Nothing can prevent malware from being written, but Gatekeeper should ensure that we never see a Mac malware epidemic. It limits the kind of downloaded applications that will run on your Mac. It’s an extension of the File Quarantine feature first introduced in 10.5 Leopard, and it enables you to limit applications to those that come from the Mac App Store, or a combination of the Mac App Store and identified developers who sign their applications with a digital certificate issued by Apple. For Mac users who want to avoid Trojan horses and other malicious downloads, Gatekeeper is a compelling security option. I’ve written a detailed description of Gatekeeper in “Gatekeeper Slams
the Door on Mac Malware Epidemics
” (16 February 2012).

The Future is the (i)Cloud — Although a lot of the early coverage of Mountain Lion will focus on the influence of iOS on OS X, the real story is the growing role of iCloud. iCloud is the glue holding the Apple ecosystem together. Increasingly, Mac users’ settings, data, and communications are stored and managed in iCloud.

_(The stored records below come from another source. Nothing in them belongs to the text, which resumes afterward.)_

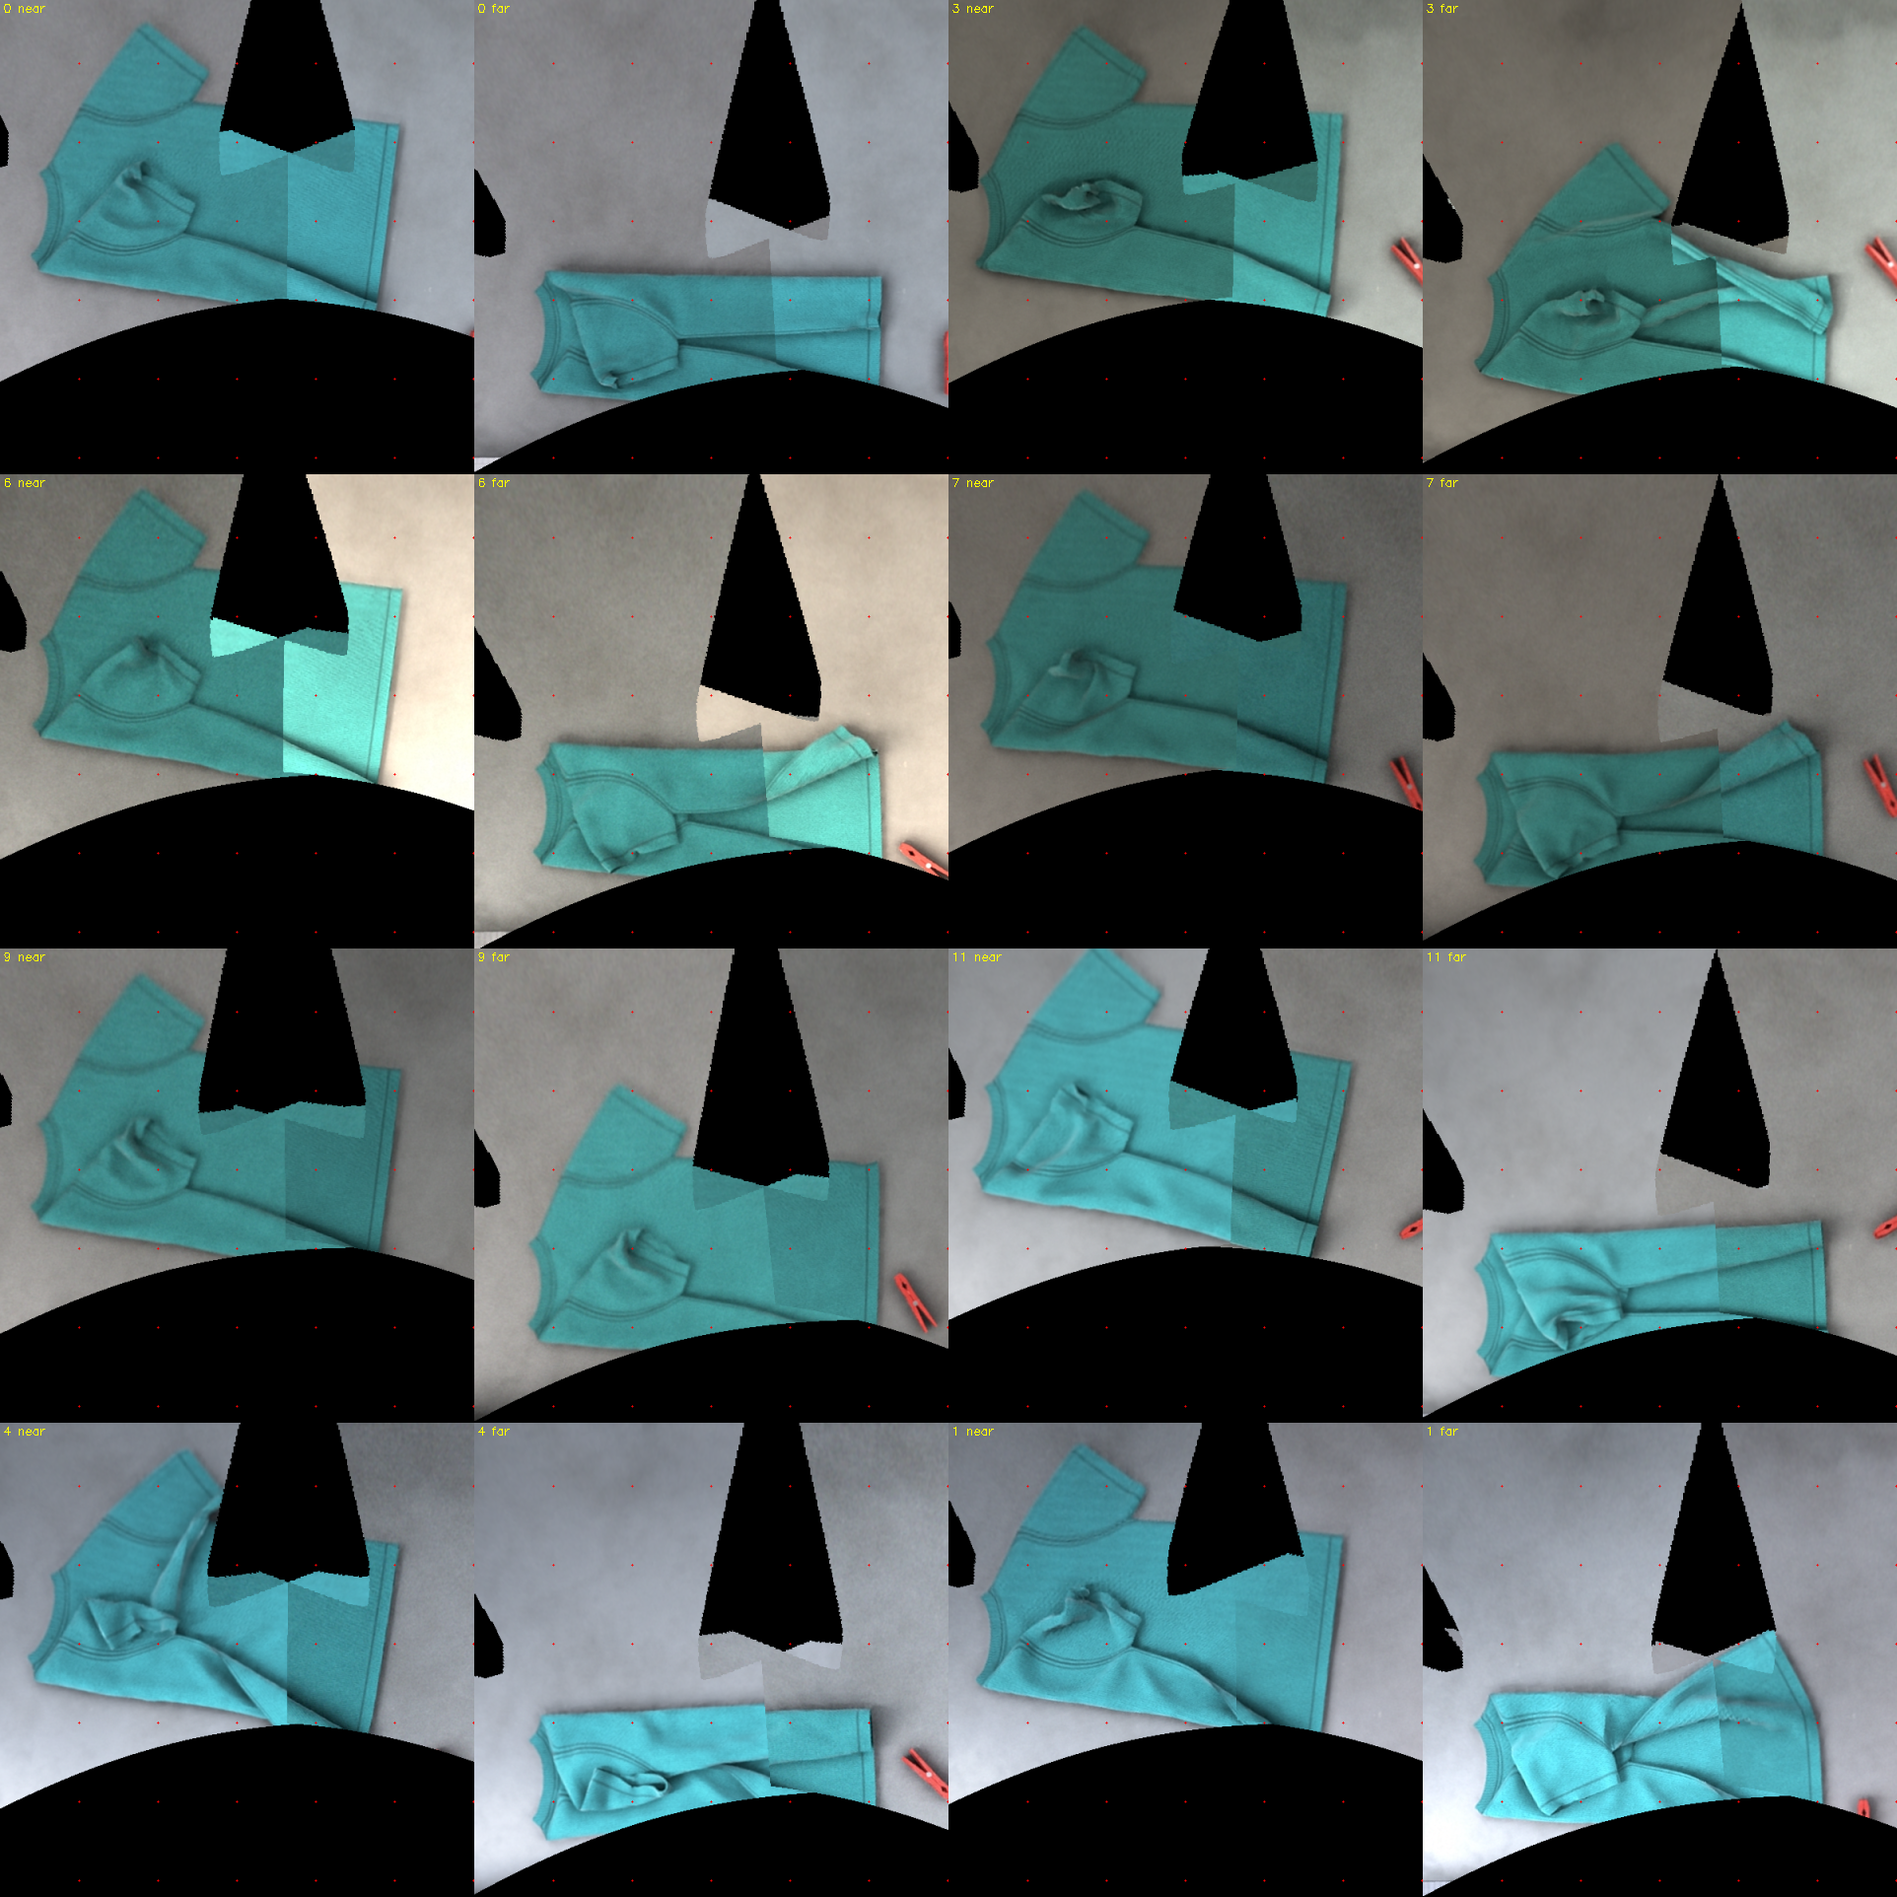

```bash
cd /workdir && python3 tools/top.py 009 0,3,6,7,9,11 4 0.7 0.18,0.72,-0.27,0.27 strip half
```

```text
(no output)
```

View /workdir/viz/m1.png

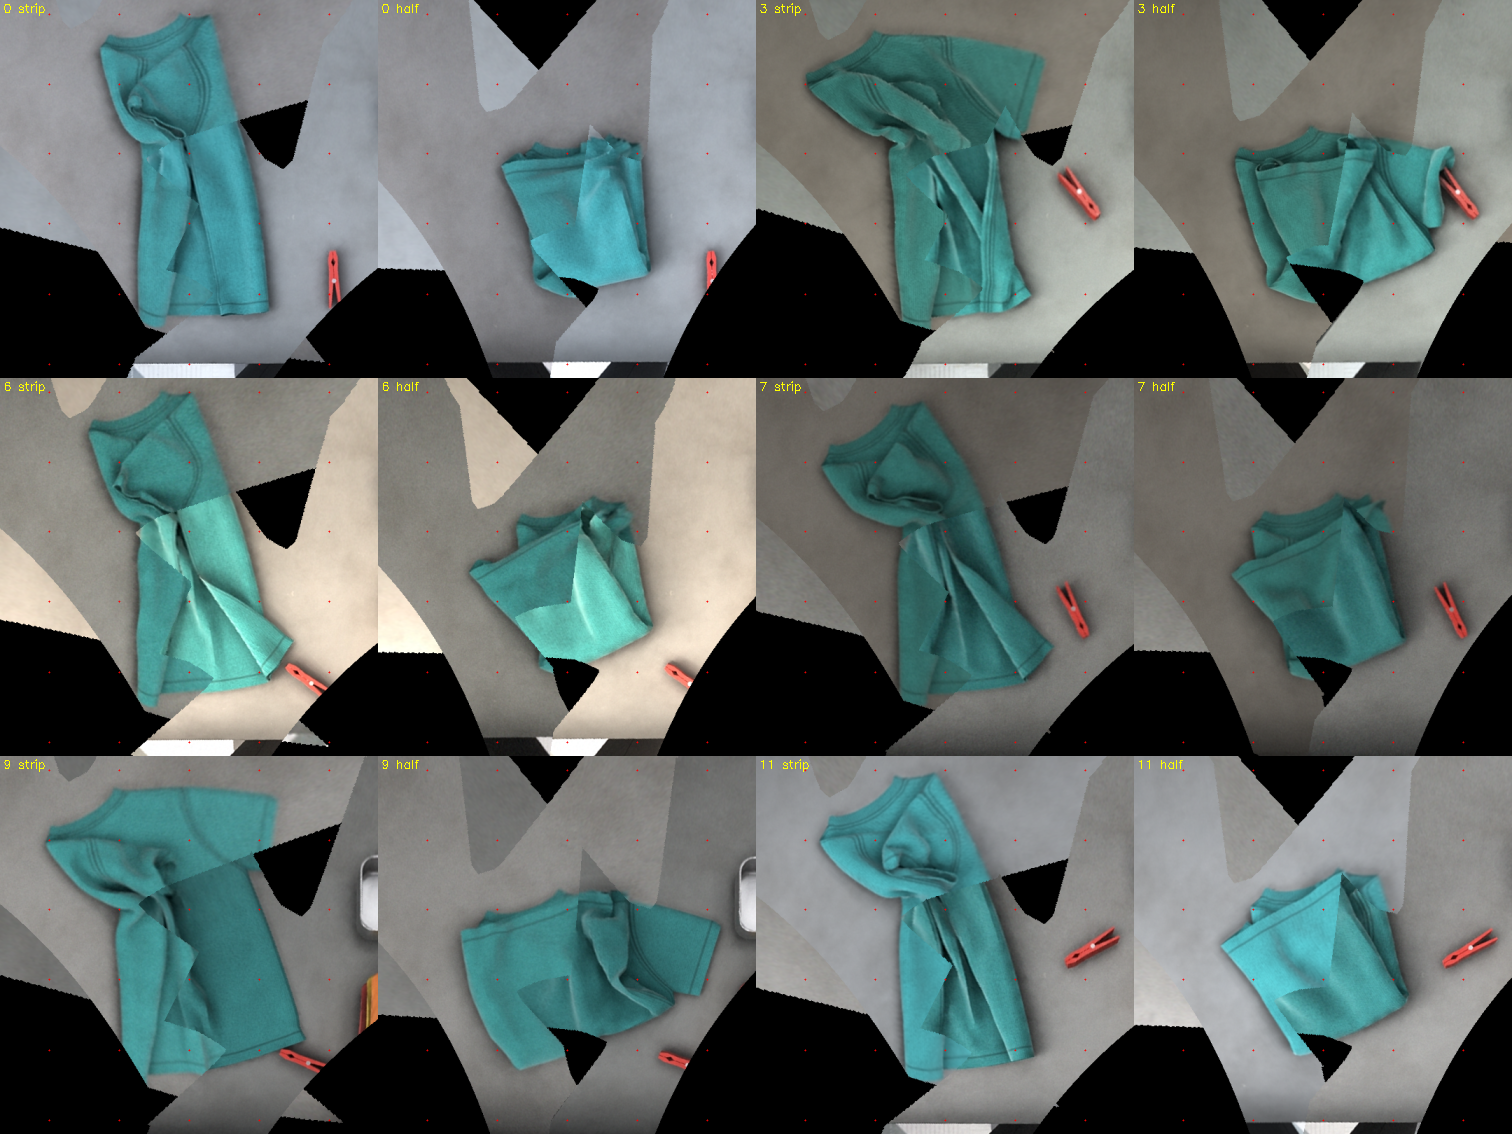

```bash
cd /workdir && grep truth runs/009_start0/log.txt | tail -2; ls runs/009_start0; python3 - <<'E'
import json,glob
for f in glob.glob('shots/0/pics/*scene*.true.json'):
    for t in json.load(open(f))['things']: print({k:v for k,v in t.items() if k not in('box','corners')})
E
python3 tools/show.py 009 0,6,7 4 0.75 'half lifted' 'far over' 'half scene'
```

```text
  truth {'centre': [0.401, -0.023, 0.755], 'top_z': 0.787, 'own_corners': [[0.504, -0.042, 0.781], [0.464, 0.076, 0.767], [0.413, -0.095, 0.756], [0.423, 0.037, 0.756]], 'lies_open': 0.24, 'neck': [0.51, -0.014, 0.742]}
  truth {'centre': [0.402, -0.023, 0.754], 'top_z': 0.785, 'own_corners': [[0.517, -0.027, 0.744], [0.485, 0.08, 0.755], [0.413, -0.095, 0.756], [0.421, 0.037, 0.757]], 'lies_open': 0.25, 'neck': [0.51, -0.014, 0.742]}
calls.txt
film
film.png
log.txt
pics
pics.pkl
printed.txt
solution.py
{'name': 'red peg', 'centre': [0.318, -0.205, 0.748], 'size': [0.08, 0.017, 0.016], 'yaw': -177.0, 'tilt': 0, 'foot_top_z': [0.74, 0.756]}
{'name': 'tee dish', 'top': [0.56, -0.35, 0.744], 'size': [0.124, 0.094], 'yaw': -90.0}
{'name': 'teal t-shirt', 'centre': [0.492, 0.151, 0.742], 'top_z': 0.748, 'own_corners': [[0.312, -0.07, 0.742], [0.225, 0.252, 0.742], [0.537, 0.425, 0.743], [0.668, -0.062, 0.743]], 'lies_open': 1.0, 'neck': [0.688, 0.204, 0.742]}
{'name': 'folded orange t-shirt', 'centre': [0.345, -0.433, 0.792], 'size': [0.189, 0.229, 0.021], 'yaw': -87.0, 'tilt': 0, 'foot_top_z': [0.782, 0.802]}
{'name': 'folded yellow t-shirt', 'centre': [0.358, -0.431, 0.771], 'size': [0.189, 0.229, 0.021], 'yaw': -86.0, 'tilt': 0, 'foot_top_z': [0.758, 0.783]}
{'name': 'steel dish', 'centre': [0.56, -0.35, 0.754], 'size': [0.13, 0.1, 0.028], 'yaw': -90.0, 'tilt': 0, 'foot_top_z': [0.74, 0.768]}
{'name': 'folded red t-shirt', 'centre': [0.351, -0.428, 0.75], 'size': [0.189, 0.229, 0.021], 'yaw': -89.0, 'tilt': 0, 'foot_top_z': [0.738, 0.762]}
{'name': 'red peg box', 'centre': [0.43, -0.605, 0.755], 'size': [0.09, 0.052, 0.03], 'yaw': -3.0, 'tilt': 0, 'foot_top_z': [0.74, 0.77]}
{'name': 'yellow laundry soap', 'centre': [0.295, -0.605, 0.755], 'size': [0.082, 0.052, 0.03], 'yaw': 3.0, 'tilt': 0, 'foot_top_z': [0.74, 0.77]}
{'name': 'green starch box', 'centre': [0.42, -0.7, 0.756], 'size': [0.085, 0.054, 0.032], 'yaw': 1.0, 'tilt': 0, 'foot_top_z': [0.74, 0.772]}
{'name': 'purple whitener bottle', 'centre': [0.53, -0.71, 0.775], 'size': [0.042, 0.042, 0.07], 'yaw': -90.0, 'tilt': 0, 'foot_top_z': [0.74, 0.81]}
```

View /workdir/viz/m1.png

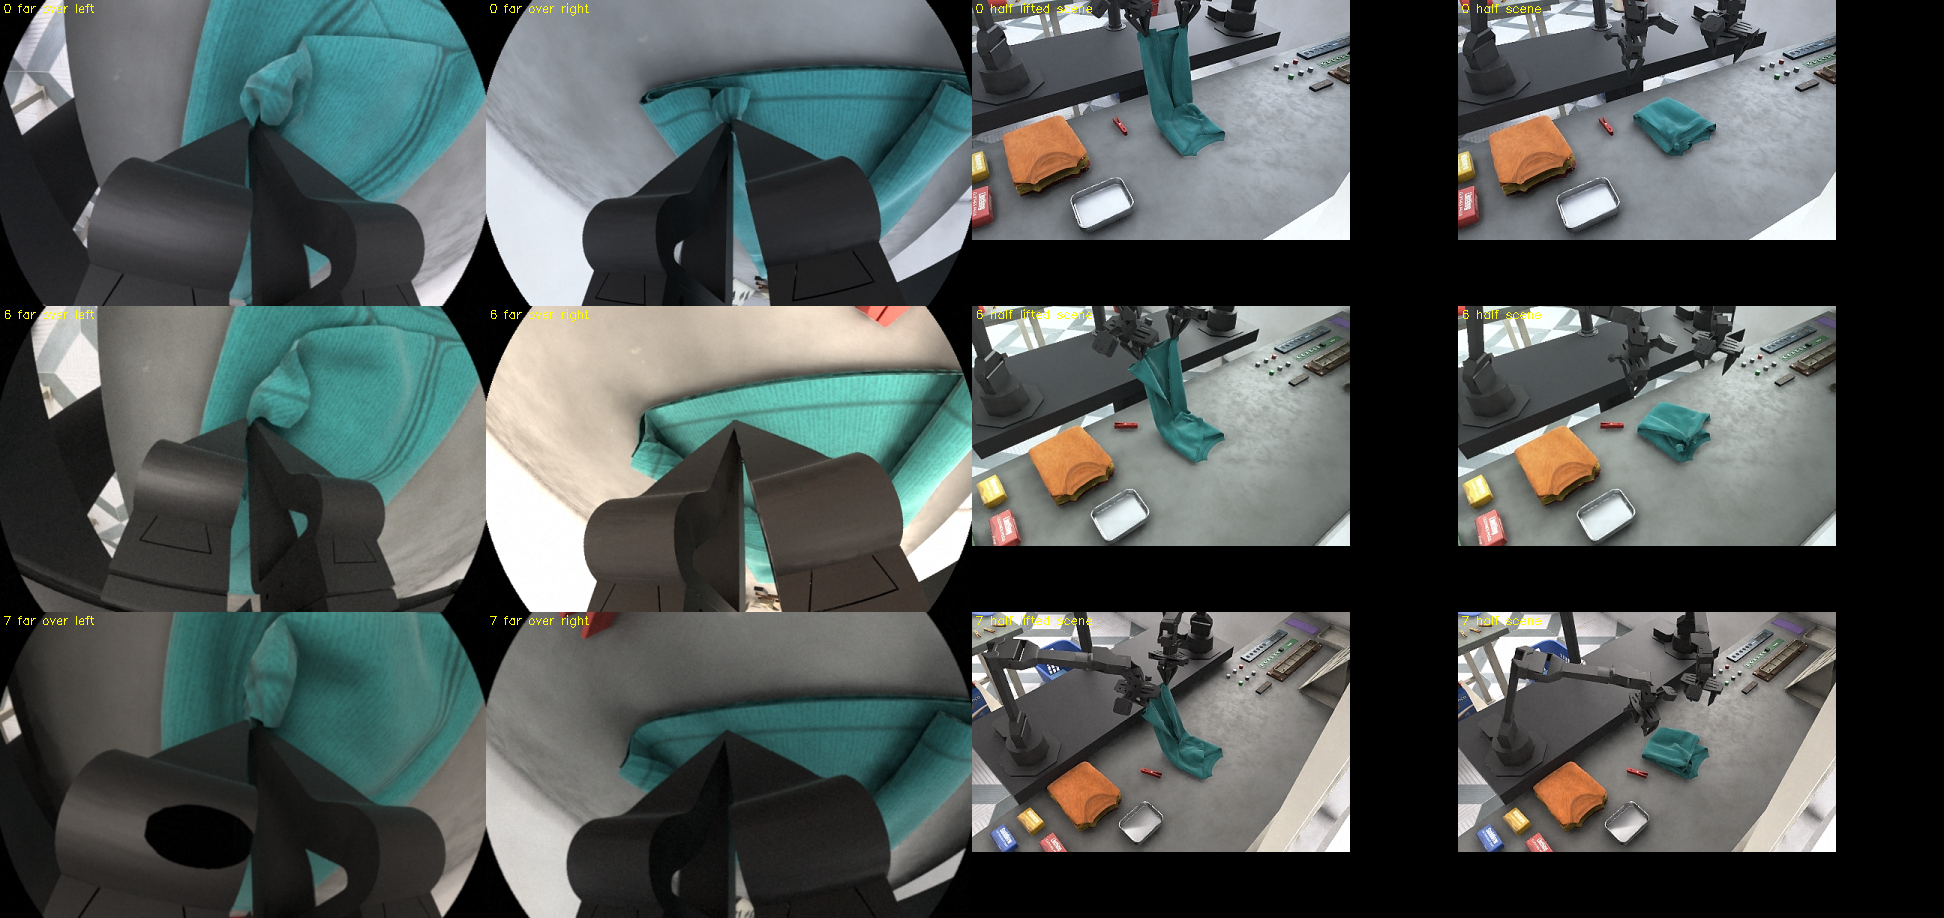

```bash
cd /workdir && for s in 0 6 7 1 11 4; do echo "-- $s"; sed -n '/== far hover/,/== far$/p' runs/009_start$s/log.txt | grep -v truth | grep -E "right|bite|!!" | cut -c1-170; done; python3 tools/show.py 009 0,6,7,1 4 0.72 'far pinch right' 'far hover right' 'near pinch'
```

In “The Future Is Disposable” (24 June 2011), I wrote:

Many vendors offer tools to host files and backups in the cloud, but Apple is taking iCloud in a totally different direction. Within Apple’s ecosystem the cloud becomes the center of everything — your apps, your data, and your settings. It won’t be done by file synchronization that extends our current model of computing, but by baking the concept of cloud access into everything we do at a fundamental level. Our devices finally become tools, not roach motels where the bits check in, but never check out.

If Apple pulls this off it will be one of the most ambitious leaps in the history of consumer technology. Just as the Mac changed desktop computing, the iPod changed the way we listen to music, and the iPhone transformed the mobile phone into something from science fiction, the overlap of iCloud, Lion, and iOS could change everything we know about personal computing.

Mountain Lion is the clearest indication yet that Apple shares this vision. If they succeed, how we use our computers, tablets, phones, and perhaps even televisions will never be the same.